Friday, January 7, 2011
Goodbye To Orca
Tomorrow morning, I will have to do something that will be very gut wrenching to me, I am having to take my beloved dog, Orca to the vet to be put asleep. Needless to say, this was not an easy decision for me, but we could not watch him suffer anymore. His poor, weak hips had not much strength left, as brave as he tried. He sight and hearing are fading fast, his voice is gone. How I feel guilty thinking back when I scolded him for singing to me in the wee early morning hours of summer, (1-2 am), wanting to play Frisbee when it was much cooler for him. I miss him singing to me while I have my morning tea, or when I pulled in the driveway. In fact, that is how I got the name Orcsmom. The whole neighborhood honestly could hear him talking as any of us pulled in our driveway, and they would say, "Oh, its Orc's mom". Thus, my personal license plate was ordered. I was very grateful when he did this when our son would come home, late at night. No curfews were broken for fear Orca would tell on him! He was a very good dog, pal and therapist.

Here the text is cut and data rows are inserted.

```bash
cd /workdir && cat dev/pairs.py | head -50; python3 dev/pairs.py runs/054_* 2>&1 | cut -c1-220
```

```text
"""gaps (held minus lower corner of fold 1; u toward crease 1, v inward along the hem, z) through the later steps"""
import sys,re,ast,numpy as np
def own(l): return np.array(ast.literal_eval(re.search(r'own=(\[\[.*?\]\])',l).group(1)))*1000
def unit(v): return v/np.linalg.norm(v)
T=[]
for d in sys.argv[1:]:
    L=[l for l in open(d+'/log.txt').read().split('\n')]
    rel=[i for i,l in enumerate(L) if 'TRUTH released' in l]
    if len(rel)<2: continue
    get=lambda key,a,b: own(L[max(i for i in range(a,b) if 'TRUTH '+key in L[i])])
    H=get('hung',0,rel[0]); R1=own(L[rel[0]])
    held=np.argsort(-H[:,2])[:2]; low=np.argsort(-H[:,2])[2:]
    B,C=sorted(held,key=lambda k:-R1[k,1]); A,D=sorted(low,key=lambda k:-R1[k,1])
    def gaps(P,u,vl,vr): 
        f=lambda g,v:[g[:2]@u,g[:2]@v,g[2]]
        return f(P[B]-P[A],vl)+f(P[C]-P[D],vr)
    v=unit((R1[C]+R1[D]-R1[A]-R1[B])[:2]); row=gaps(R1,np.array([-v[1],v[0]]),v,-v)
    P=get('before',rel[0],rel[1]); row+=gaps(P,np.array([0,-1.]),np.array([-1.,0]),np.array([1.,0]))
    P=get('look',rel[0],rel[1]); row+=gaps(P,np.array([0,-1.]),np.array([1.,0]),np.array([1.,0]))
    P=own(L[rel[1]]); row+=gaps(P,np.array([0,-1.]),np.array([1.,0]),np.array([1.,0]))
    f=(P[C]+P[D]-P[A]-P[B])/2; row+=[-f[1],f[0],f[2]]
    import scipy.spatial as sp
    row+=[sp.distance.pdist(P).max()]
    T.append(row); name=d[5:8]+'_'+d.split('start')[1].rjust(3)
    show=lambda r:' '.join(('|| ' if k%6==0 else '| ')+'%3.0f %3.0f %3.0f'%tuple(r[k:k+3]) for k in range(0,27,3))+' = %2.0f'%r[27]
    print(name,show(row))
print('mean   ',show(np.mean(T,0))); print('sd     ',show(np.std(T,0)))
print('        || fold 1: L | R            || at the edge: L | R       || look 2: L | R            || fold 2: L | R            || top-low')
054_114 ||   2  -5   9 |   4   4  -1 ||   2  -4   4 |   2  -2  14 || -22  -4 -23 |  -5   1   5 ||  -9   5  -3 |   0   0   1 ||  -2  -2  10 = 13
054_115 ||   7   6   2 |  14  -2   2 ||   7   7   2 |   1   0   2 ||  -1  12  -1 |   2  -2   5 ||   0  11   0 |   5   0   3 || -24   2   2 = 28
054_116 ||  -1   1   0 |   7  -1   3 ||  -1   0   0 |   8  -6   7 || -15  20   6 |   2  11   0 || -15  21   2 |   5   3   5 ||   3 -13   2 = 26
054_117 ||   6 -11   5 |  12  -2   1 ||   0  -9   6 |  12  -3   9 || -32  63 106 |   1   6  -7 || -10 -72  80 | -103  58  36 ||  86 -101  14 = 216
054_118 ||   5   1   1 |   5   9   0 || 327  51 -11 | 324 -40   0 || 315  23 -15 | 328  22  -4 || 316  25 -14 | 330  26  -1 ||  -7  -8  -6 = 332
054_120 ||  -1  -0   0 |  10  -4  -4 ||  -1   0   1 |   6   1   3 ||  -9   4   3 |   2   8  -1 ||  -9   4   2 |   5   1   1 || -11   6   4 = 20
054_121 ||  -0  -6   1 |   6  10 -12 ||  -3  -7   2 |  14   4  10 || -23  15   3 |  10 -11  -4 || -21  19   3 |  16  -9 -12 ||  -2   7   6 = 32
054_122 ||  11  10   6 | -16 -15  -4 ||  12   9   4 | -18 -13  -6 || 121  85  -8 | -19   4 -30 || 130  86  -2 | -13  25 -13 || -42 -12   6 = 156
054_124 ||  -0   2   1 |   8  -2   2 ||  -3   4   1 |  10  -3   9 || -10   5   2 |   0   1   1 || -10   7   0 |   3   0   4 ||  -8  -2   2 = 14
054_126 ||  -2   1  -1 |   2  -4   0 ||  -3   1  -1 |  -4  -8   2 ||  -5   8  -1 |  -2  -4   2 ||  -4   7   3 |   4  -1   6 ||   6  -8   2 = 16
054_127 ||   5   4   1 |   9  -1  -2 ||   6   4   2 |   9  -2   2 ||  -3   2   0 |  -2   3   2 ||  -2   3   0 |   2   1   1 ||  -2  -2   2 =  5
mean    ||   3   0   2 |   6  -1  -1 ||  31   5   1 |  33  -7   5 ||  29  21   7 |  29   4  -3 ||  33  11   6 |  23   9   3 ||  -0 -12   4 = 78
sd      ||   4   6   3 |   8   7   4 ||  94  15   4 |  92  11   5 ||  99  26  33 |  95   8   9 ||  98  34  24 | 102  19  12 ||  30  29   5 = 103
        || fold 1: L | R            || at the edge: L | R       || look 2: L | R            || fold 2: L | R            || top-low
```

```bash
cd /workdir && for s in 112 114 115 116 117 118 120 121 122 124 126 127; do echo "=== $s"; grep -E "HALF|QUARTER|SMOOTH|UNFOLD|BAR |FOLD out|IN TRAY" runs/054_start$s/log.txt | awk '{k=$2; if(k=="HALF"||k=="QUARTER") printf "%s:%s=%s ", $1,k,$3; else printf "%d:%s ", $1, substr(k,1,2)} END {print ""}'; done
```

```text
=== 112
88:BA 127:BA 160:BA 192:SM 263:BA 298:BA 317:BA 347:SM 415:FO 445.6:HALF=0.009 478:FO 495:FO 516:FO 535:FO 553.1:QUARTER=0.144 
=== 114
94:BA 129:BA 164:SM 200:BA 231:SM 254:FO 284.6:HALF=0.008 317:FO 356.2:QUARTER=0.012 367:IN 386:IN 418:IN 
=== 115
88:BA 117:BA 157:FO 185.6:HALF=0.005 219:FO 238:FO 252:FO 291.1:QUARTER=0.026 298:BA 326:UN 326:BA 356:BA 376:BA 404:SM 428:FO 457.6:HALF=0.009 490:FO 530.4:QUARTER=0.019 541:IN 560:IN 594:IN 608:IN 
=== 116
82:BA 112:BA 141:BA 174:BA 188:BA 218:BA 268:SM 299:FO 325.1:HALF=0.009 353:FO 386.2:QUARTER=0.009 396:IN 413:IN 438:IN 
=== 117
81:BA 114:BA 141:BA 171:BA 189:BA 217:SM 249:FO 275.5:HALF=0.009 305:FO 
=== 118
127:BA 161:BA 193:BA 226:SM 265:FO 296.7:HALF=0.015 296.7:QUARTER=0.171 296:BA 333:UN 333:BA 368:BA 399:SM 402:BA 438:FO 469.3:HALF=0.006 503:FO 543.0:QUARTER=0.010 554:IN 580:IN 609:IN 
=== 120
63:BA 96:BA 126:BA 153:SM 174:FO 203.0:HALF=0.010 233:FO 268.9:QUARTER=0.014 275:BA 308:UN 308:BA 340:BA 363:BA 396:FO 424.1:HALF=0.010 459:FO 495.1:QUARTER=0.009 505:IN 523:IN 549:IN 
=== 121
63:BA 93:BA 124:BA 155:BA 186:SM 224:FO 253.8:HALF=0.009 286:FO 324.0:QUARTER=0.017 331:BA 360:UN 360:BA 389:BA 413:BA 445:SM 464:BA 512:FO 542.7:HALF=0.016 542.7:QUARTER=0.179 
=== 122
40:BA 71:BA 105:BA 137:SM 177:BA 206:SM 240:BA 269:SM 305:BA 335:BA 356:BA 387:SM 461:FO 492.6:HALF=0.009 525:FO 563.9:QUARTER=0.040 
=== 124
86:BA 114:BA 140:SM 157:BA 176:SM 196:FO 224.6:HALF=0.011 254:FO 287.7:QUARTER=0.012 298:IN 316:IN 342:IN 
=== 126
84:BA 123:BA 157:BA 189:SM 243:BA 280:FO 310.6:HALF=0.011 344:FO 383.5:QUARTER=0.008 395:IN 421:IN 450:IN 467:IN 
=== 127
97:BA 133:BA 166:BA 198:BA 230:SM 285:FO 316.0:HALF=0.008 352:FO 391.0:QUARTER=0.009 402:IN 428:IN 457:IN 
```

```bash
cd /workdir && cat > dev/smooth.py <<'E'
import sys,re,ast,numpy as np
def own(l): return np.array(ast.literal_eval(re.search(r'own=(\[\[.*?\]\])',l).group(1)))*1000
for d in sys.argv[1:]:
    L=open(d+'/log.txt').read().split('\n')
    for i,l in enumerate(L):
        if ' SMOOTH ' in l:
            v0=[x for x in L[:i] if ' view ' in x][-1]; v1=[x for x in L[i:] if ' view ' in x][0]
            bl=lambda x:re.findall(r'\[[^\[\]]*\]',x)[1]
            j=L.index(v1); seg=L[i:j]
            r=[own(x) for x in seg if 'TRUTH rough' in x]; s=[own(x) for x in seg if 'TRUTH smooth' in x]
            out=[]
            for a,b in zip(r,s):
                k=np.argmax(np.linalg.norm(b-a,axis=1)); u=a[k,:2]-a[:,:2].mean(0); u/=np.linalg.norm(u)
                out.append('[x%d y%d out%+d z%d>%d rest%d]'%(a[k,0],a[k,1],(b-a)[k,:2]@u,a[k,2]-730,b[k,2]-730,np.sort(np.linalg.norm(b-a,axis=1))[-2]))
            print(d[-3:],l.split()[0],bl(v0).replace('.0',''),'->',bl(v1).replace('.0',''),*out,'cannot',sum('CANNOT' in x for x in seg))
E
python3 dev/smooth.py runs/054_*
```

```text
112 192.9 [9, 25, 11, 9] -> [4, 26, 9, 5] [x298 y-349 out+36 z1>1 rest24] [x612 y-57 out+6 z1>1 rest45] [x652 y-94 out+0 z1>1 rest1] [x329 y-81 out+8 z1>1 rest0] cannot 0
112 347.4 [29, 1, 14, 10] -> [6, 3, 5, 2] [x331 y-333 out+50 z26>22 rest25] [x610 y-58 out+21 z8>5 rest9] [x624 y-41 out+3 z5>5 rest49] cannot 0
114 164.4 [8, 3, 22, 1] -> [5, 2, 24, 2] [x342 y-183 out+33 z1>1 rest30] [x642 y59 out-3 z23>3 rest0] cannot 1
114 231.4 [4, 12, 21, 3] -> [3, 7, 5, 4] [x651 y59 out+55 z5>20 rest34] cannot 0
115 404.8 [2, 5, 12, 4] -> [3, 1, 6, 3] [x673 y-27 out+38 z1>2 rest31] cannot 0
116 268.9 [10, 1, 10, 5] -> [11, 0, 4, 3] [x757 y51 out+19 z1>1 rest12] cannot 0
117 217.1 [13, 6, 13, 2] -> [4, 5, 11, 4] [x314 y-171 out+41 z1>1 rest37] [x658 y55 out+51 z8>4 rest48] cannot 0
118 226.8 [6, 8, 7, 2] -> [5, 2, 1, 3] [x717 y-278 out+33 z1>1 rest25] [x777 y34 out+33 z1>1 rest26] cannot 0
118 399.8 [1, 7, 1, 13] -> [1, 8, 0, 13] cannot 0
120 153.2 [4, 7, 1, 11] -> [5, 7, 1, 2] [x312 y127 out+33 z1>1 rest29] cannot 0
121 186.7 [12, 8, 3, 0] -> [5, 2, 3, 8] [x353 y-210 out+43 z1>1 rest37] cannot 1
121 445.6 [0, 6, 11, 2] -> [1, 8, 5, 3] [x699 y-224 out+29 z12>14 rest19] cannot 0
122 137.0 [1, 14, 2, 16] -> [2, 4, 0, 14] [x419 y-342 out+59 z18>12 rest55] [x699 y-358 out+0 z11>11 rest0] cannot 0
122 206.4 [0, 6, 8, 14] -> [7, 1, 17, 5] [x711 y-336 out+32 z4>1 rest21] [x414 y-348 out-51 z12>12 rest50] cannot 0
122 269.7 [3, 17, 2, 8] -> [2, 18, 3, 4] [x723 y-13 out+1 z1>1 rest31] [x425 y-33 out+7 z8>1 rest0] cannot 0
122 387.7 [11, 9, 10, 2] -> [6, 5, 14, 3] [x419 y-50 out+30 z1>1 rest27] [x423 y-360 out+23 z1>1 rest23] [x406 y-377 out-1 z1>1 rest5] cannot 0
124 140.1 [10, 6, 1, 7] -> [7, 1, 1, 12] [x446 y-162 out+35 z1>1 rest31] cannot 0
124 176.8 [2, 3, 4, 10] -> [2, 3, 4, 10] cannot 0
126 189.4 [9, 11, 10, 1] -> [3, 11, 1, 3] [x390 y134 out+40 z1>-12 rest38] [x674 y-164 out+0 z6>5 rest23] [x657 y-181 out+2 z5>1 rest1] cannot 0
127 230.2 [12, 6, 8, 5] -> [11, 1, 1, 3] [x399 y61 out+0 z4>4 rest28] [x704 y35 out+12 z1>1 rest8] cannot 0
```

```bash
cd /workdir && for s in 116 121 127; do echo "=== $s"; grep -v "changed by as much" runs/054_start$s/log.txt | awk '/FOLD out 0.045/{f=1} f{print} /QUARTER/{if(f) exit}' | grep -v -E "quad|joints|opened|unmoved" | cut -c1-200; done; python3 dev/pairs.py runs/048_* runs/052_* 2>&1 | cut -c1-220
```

I could tell my problems and concerns to him and he would patiently listen, and I would hug him, scratch behind his ear and kiss his head, and off he would go looking for the neighborhood cats to chase. We would play tag together, he would jump on the back side of my legs trying to knock me down, and I would spat his butt, as he tried to fishtail out of my range. I lovingly would roast him carrots to eat, feed him 2 big stick Popsicles a night, knowing his love of ice. Grill him a piece of salmon for his birthday and 4th of July, or when ever it was on sale, while my mom argued that he ate better than her, then she would share her salmon with him. Lots of good memories, I will always hold close and dear to my heart. Orca, you have been a gem, I will always love you, forever. Enjoy teasing the cats in heaven! You will be missed, greatly by us all!!